[Teaser] Rumah Besar

Start from the beginning
                                    

"As your wish, Lady," ujar Sebastien mengedipkan sebelah matanya padaku. Oh, ya, hanya Sebastien yang bisa kuajak bicara karena aku tak bisa banyak bicara dengan suami irit bicaraku ini.

Sebastien sudah puluhan tahun mengabdi di keluarga ini. Pria 61 tahun yang berkebangsaan Prancis itu juga membuatku merasa memiliki teman di sini. Dia bahkan ikut andil dalam pernikahanku dengan Akira. Sangat besar.

Aku tersentak dari lamunanku saat kurasakan sebuah lengan kukuh tiba-tiba melingkar di pinggangku. Dia menarikku menempel ke tubuhnya dengan posesif.

"Bersikaplah sewajarnya," bisiknya rendah di dekat telingaku.

Aku bisa melihat dari sudut mataku Sebastien mengatupkan bibirnya rapat lalu menunduk. Kutebak pasti menahan senyum geli melihat sikap tak biasa Tuan Muda-nya ini. Sepertinya aku harus lebih bersabar dengan sifat bunglon suamiku ini. Ya, setidaknya hanya di depan keluarganya. Kami memasuki ruang utama yang sedemikian rupa disulap oleh para pelayan menjadi ruang makan besar berhias bunga mawar segar berwarna-warni. Oh, ini kesukaan Obaa-chan, Nenek Akira.

Senyumku terkembang melihat Kakek dan Nenek yang sudah duduk di kursi paling ujung meja makan panjang. Raut wajah Kakek datar saat melihat suamiku. Berbeda dengan Nenek yang langsung tersenyum lebar dan melambai padaku.

"Selamat malam, kami sedikit terlambat," sapa Akira datar. Kami ber-ojigi.

Para paman dan bibi Akira sudah duduk di meja seberang. Sisi terpisah khusus bagi para tetua. Sisi satunya untuk para muda. Aku merasa seperti disidang dengan tatapan mereka. Para sepupu Akira mengambil tempat di samping kami. Aku duduk di kursi dekat Nenek yang langsung menatapku teduh. Sejak awal bertemu, Nenek sangat menyayangiku.

Keluarga Shimizu memang terkenal dengan aset dan kekayaannya yang tidak akan habis hingga beberapa dekade ke depan. Relasi dari luar negeri juga menambah pengaruh bisnis keluarga ini.

"Kau sudah datang rupanya, Akira," sapa Satsuki, menantu laki-laki di keluarga ini sekaligus suami Yuki-sepupu Akira. Pria Jepang itu tersenyum simpul. Dari caranya menyapa, terlihat jelas sekali dia tidak begitu akrab pada suamiku.

"Selamat malam, Akira, Hara-chan." Setidaknya Yuki tersenyum lebar ke arahku. Yuki memang lebih muda dari Akira, tapi aku tak tahu kenapa dia suka sekali memanggil Akira tanpa embel-embel 'kak'. Aku tersenyum membalasnya.
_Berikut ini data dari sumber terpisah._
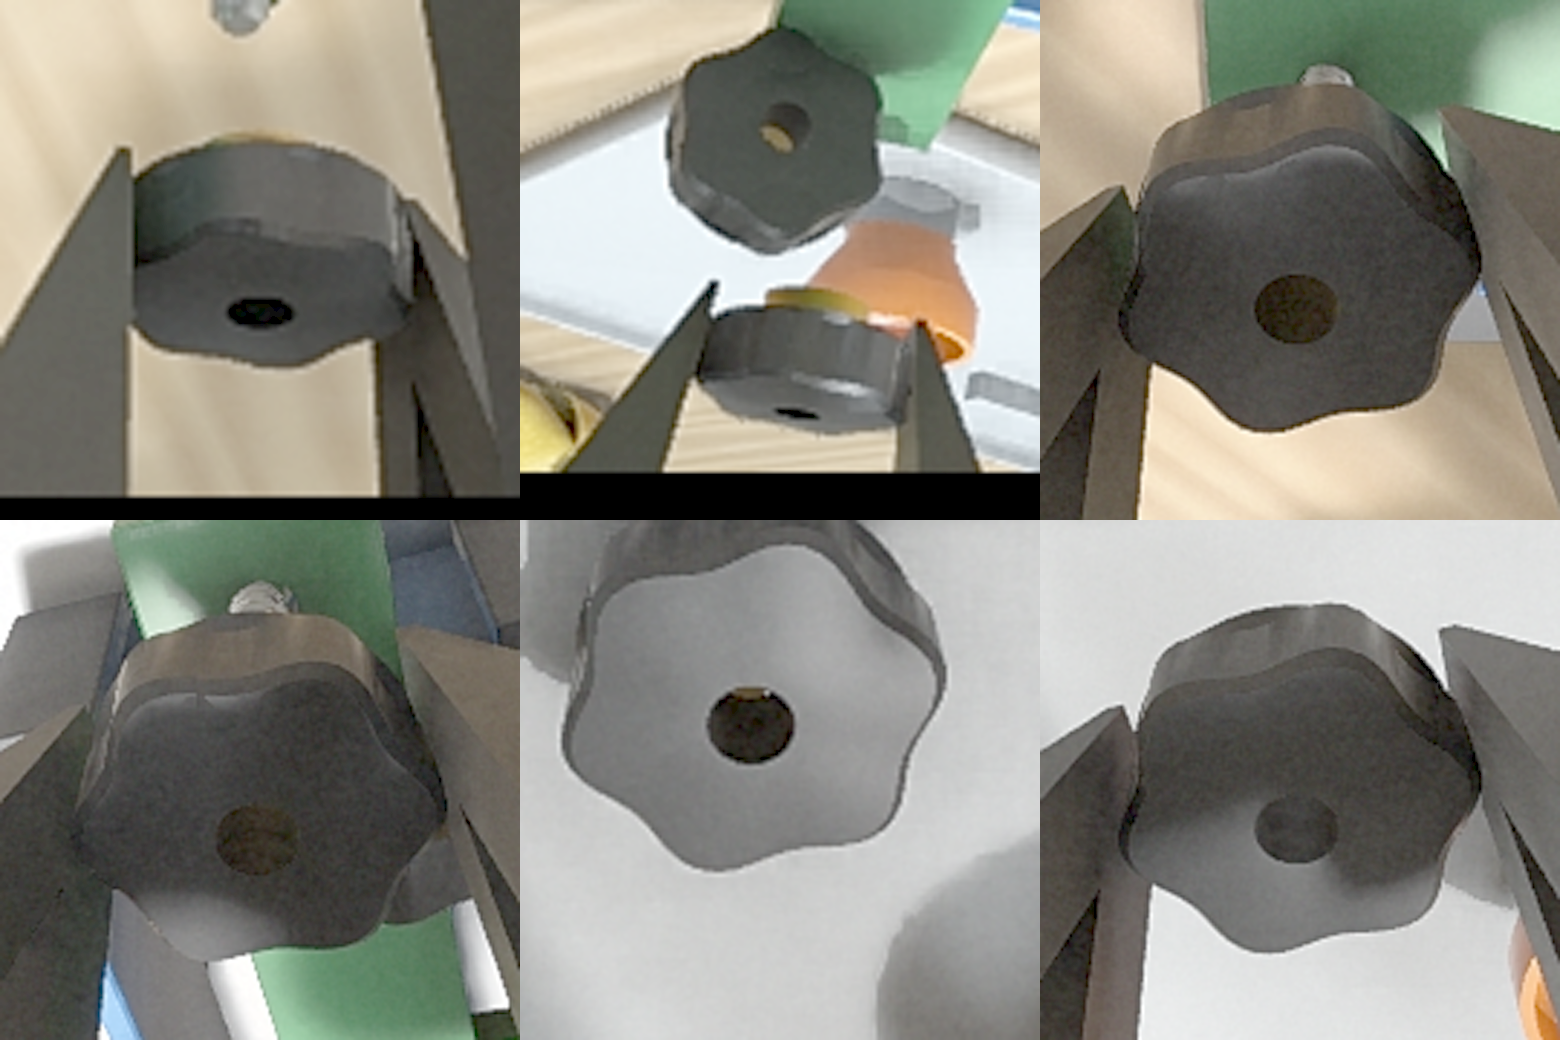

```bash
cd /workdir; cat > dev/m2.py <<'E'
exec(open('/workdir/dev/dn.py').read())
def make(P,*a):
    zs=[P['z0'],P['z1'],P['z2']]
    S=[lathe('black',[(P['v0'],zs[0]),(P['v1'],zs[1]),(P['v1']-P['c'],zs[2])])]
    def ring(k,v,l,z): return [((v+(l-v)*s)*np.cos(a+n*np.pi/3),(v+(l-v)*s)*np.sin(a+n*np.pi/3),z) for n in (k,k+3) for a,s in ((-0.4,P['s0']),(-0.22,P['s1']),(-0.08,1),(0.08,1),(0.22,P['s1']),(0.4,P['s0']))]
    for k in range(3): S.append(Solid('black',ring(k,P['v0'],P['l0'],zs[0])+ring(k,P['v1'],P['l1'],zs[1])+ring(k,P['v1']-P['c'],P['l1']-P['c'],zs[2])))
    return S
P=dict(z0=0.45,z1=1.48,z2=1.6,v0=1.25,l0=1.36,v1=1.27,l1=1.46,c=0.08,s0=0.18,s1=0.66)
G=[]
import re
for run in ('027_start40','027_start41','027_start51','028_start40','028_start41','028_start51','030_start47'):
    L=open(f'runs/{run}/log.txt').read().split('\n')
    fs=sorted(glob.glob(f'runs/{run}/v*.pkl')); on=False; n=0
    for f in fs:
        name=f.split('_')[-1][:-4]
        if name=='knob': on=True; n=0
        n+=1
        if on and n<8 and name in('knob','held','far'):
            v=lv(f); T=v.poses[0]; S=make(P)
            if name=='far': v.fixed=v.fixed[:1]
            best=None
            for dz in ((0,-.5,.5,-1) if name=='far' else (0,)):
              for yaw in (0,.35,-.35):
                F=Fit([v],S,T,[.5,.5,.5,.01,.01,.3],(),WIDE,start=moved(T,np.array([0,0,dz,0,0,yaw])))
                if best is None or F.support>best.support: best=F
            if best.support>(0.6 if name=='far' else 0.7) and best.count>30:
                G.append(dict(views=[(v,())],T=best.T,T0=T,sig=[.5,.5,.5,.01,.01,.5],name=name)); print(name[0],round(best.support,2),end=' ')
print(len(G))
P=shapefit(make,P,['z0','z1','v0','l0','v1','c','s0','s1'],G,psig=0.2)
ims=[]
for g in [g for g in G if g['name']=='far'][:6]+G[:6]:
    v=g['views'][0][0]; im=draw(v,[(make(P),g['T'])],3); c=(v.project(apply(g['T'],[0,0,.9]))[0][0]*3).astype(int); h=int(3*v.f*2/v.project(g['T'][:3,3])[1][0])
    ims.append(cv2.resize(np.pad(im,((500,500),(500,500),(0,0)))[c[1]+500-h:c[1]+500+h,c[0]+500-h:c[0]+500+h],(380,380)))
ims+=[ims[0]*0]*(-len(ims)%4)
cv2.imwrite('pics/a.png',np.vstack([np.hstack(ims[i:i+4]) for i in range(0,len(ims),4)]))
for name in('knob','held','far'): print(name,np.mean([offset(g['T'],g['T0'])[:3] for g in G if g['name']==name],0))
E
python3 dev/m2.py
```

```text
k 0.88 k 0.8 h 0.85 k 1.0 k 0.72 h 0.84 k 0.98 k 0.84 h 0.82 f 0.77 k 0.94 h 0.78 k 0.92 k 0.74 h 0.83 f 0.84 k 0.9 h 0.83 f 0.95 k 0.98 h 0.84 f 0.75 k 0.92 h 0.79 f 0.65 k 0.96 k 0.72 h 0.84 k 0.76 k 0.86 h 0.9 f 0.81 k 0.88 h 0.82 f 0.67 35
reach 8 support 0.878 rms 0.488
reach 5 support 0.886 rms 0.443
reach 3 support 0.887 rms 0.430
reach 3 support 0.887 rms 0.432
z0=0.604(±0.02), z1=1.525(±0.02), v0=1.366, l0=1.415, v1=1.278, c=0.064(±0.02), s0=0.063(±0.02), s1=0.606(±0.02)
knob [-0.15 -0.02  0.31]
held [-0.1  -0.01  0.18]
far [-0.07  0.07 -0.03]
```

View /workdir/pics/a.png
Kulihat keluarga besar suamiku sudah berkumpul.

Kakek Itou dan Nenek Masako yang meskipun sudah di usia senja masih terlihat sangat sehat dan bugar duduk dengan kharisma bagai bangsawan dengan kimono mereka.

Bibi Ako, anak perempuan tertua keluarga ini ditemani suaminya, Paman Hiroshi, memiliki putri semata wayangnya, Keiko beserta suaminya Minamoto Shinji. Oh, Keiko dan Minamoto-san tak bisa hadir karena sedang berada di Washington DC. Mereka memiliki anak laki-laki menggemaskan, Yukio.

Bibi Mako, kembaran Bibi Ako ditemani paman Nishio suaminya, memiliki tiga anak yaitu Yuki, Yuri dan Yui yang masih bersekolah.

"Whoaa! Paman Akira!" seru Yukio, anak laki-laki berumur enam tahun itu menubruk Akira. Aku heran kenapa anak itu begitu mengidolakannya.

Aku melirik Akira, menunggu reaksinya. Di luar dugaan, Akira mendudukkan Yukio di pangkuannya dan mengacak-acak rambutnya. Membuat si pemilik rambut mengerucutkan bibir kesal. Oh, Akira cukup menyukai anak-anak? Entah kenapa hal kecil itu membuat dadaku sedikit berdesir.

"Kembali ke tempat dudukmu," perintah Akira rendah. Aku cukup sadar untuk mengalihkan perhatianku daripada terpesona padanya.

"Un." Yukio menurut dan turun kembali berlari ke kursinya.